Financial services firm Mesirow has raised more than $1 billion for a fund to invest in apartment buildings in major markets, real estate it seeks to buy for less than it would cost to build today.
The Chicago-based firm said it closed the Mesirow Financial Real Estate Value Fund V after securing $1.245 billion in investor commitments it plans to invest in multifamily properties in the top 25 to 30 U.S. markets. That’s a 66% increase in commitments over Fund IV, according to the company.
The fund closed amid concerns about the economy, including continued higher borrowing costs and more recent worries about the effects of President Donald Trump’s economic policies. Mesirow joins other firms — such as Brookfield Asset Management, which recently closed a $6 billion real estate fund — in raising money after two years of sluggish property sales because of high interest rates.
“With Fund V, we remain focused on multifamily assets in select major U.S. metropolitan markets, building on a platform with more than $8.5 billion in assets under management," said Alasdair Cripps, CEO and chief investment officer of Mesirow Institutional Real Estate Direct, in a statement announcing the closing of the fund.
He added that "we are especially grateful that new and existing investors have entrusted us with their capital amid ongoing market uncertainty” at a time when the firm is expanding a platform it described as employing "value-added, risk-balanced multifamily real estate strategies.”

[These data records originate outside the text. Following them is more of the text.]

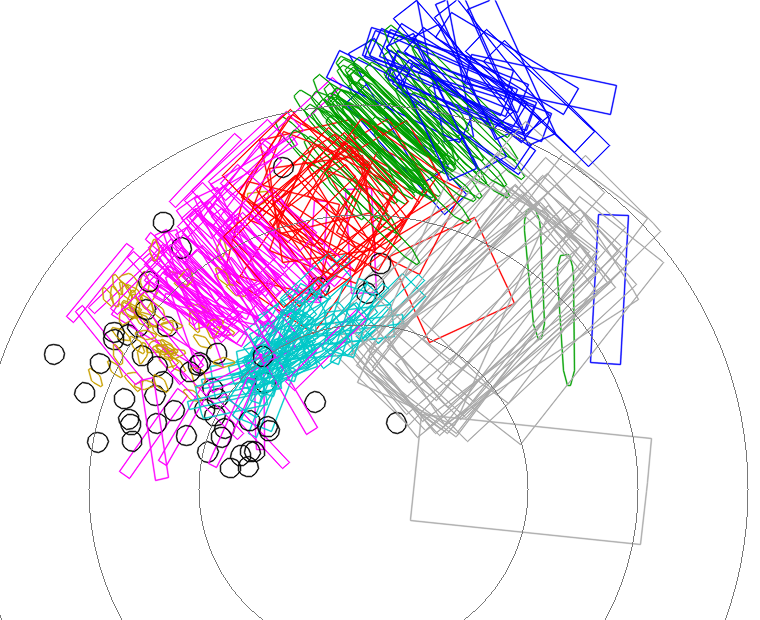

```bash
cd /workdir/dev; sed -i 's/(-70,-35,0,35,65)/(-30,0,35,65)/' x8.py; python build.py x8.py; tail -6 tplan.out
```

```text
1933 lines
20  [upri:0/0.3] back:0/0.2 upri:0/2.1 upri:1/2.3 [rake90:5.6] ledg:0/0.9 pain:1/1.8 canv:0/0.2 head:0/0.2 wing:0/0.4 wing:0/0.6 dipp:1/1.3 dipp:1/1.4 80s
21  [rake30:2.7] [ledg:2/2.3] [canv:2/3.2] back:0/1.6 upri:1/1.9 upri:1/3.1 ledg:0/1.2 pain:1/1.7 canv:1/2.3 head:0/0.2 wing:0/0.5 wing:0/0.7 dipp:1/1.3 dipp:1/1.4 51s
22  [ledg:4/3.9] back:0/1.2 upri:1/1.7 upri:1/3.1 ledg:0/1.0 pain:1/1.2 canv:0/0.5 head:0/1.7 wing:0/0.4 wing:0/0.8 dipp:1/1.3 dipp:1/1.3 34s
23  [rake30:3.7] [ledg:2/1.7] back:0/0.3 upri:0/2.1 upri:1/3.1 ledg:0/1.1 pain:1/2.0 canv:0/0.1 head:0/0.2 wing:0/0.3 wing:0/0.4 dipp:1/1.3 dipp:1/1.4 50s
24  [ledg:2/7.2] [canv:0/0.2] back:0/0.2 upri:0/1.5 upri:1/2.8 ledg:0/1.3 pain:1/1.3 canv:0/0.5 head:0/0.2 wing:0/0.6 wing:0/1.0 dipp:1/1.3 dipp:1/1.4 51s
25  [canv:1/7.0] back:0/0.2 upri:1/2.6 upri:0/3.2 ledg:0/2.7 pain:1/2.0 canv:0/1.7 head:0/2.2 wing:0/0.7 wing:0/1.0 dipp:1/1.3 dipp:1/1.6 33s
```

Mesirow said it likes the long-term outlook for investing in apartments, including continued high demand from renters.
The statement did not identify specific markets to be targeted, but Mesirow’s recent acquisitions have included a 410-unit complex near San Diego, a 276-unit complex in Denver and a 412-unit complex near Washington, D.C.
“Our investment discipline is both proven and cycle-tested,” Cripps said in the statement. “Fund V will continue our focus on repositioning underperforming Class A multifamily assets, acquired at discounts to replacement cost, in high-growth markets where barriers to entry reduce the risk of oversupply. This strategic approach has underpinned our track record of success and remains central to our value creation model.”
Mesirow is headquartered in a 45-story tower at 353 N. Clark St. in Chicago, which the firm helped develop but no longer owns. The company early this year extended its lease there through 2036 but reduced its space to about 110,000 square feet from about 165,000 square feet previously.